Past Commentaries
           Commentary
          
          January 12th, 1999
          
          To My Clients, Friends & Observers:
          Too many investors worry too much about the market and not enough 
            about themselves. "I'm in this for the long term" could be a better 
            epitaph than an investment strategy. In financial analysis the two 
            preferred methods are net present value and internal rate of return. 
            The weakest method is the payback method -it doesn't account for time 
            value of money. For an individual investor it's the acid test: how 
            long will it take to get my money back? Taken further, consider all 
            dividends and interest from an investment as repayments of principal. 
            Consider whatever is left over after principal has been repaid as 
            equity. Use the payback method first, then you can sweeten the picture 
            with NPV or IRR.
          Consider some other arithmetic. Suppose the market returns 20% a 
            year for 3 years and in the 4th year declines 20%. An 80% return is 
            required in the 5th year to return the 5 year average to 20%.
          The 5 year average return on the S&P 500 is 24% through 1998.
          In November 1972 the Dow hit 1000 and then lost 40% of its value 
            over the next 2 years. It did not recover to 1000 for almost 10 years. 
          
          If you started withdrawing 8% a year from a $100,000 investment in 
            the S&P 500 in 1971 you would have nothing left in 1998. 
          Of course those were different times, but while we're looking in 
            the rearview mirror, what if they were our times? We emphasize cash 
            flow in Brae Head managed portfolios, from dividends and interest. 
            We often use fixed income instruments to provide equity as much as 
            cash flow and equities to provide income as much as growth. Most Brae 
            Head managed accounts are balanced accounts. Brae Head equity performance 
            for 1998 will be posted to the website on January 22.
          1998 was another great year for the indexes, in a trading environment 
            that can charitably be called fickle. Interest rates dropped as the 
            market dropped. Interest rates rose, the dollar weakened, and the 
            market made new highs. Advance/declines were horrible for most of 
            the year. NYSE issues closed the year with 1850 advances and 2360 
            declines. The NASDAQ ended with 1711 advances and 2898 declines for 
            the year. Same scenario on all the indexes. 1998 gave us one of the 
            shortest bear markets in history, the S&P 500 dropping from 1190 July 
            20 to 960 first week in October, a 19% drop, before retracing to a 
            record 1244 at December's end for an annual gain of 26.67%.

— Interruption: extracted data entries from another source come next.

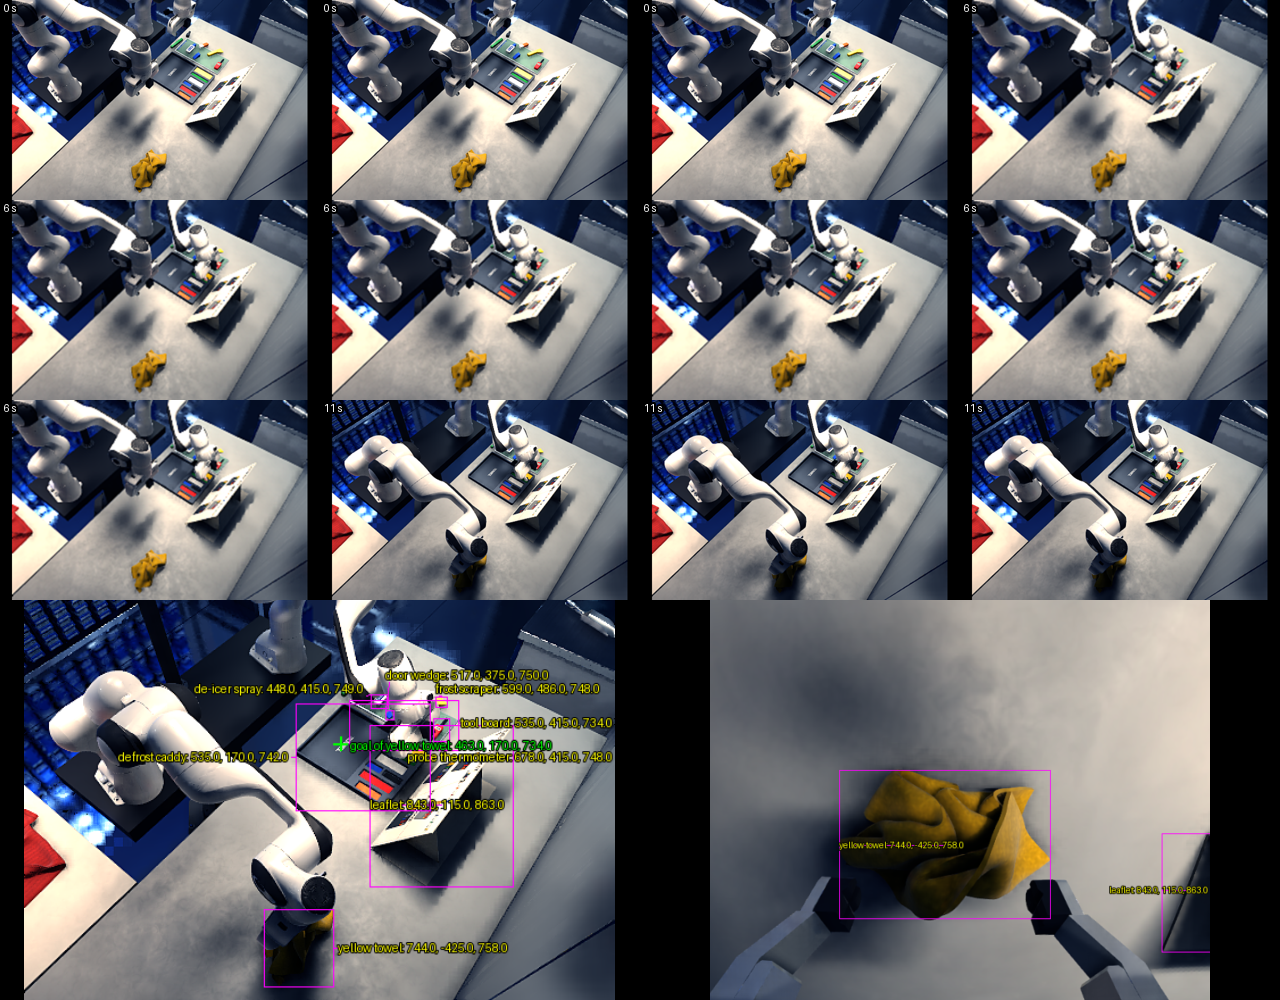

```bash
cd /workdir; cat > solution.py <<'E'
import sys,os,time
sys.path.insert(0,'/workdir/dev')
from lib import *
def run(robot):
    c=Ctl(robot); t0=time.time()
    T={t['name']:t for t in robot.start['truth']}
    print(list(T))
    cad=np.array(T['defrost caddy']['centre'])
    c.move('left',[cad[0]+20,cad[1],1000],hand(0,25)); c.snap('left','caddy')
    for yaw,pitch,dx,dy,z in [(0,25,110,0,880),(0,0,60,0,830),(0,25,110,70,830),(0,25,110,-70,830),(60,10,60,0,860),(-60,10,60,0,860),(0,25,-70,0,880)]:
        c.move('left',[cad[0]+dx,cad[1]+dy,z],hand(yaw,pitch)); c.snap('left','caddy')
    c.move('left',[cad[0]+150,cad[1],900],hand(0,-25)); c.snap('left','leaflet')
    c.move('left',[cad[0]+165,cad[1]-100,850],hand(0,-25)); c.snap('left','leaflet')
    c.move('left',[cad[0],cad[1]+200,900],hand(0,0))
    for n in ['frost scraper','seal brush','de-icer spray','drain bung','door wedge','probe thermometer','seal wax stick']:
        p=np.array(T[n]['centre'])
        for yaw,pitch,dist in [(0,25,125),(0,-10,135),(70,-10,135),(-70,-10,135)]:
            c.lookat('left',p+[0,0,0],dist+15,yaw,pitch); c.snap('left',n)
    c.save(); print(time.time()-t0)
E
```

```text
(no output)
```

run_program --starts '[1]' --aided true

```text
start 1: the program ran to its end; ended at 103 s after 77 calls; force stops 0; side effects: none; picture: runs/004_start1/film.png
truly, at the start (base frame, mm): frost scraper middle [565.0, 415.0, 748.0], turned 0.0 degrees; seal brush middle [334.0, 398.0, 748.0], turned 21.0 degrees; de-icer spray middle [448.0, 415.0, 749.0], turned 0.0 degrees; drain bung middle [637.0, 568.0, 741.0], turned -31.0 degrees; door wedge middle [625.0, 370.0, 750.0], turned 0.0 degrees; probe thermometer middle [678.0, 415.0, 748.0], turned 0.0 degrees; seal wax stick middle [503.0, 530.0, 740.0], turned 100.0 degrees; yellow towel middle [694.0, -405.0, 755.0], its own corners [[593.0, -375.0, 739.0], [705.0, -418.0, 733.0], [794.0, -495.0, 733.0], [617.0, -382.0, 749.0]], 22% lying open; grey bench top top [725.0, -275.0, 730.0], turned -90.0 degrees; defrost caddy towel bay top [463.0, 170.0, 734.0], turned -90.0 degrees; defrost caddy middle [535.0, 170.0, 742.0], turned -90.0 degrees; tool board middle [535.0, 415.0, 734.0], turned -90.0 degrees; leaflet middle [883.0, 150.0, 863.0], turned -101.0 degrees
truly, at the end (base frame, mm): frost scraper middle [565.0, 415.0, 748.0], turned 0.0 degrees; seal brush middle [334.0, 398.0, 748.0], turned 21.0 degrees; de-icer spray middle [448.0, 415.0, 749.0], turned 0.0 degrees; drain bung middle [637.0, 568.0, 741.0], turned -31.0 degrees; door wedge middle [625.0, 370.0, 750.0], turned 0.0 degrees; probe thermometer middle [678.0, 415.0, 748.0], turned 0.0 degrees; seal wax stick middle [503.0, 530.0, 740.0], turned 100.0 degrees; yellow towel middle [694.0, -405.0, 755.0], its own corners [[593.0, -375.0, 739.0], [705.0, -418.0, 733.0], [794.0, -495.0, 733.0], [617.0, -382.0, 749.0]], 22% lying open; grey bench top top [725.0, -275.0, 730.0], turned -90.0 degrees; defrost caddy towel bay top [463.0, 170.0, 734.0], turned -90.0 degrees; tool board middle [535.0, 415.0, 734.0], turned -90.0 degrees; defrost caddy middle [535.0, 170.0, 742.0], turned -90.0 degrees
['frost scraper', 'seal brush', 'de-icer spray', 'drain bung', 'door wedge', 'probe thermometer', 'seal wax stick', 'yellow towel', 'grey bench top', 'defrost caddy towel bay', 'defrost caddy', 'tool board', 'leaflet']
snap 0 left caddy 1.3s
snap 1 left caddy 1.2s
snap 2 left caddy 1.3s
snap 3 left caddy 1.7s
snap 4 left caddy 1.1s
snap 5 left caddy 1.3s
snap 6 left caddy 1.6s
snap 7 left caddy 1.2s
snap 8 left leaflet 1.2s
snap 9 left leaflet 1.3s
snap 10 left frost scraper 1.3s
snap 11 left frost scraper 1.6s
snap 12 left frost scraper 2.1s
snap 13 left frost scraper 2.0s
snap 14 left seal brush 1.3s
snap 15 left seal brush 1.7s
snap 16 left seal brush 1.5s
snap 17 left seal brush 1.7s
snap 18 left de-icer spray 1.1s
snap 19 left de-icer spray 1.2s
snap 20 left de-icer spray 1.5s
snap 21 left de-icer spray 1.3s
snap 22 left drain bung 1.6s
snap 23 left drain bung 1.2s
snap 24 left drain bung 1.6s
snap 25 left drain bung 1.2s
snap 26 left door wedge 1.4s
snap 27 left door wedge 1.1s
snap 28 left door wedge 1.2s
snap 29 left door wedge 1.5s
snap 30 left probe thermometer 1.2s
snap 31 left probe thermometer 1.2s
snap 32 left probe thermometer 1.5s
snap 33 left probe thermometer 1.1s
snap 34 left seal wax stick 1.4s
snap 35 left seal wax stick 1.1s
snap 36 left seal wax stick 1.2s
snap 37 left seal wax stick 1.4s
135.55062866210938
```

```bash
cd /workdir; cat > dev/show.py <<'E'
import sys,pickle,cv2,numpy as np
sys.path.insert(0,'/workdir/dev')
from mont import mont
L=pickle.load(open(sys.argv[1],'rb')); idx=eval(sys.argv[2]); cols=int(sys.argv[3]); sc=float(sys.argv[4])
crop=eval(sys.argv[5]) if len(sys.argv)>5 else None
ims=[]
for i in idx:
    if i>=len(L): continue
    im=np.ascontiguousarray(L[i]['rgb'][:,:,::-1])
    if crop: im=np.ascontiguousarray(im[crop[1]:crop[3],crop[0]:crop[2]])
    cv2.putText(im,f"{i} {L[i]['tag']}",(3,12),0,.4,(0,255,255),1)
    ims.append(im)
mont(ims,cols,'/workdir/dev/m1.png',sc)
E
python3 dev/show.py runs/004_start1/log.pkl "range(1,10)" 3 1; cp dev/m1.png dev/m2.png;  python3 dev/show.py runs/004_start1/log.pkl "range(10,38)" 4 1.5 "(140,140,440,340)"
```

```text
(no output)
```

          The S&P 500 closed the year at a record P/E ratio of 33 and a record 
            low dividend yield of 1.3%.
          The DJIA wound up +16.10%. The tech-heavy NASDAQ starred, gaining 
            39.63%. Small caps still lagged, down 3.45% for the year. 
          The domestic economy was strong. Assuming a 4th quarter GDP of better 
            than 3% we ll finish the year at about 3 ½% growth. A year ago we 
            were hoping for a 4% year, which we discounted by a point in April 
            resulting from the Asian Contagion. Inflation is at 1.6%. Unemployment 
            is 4.3% as of December, down from 4.7% a year ago. The time spent 
            unemployed has dropped to 14 days from 16 average. Latest production 
            capacity is estimated at 80.6% down from 83.3% a year ago while manufacturing 
            rose 4.22% for the year. Factory shipments increased 3%. Exports declined 
            2.3%. Imports rose 8.3% Electric power generation rose 3.56%. 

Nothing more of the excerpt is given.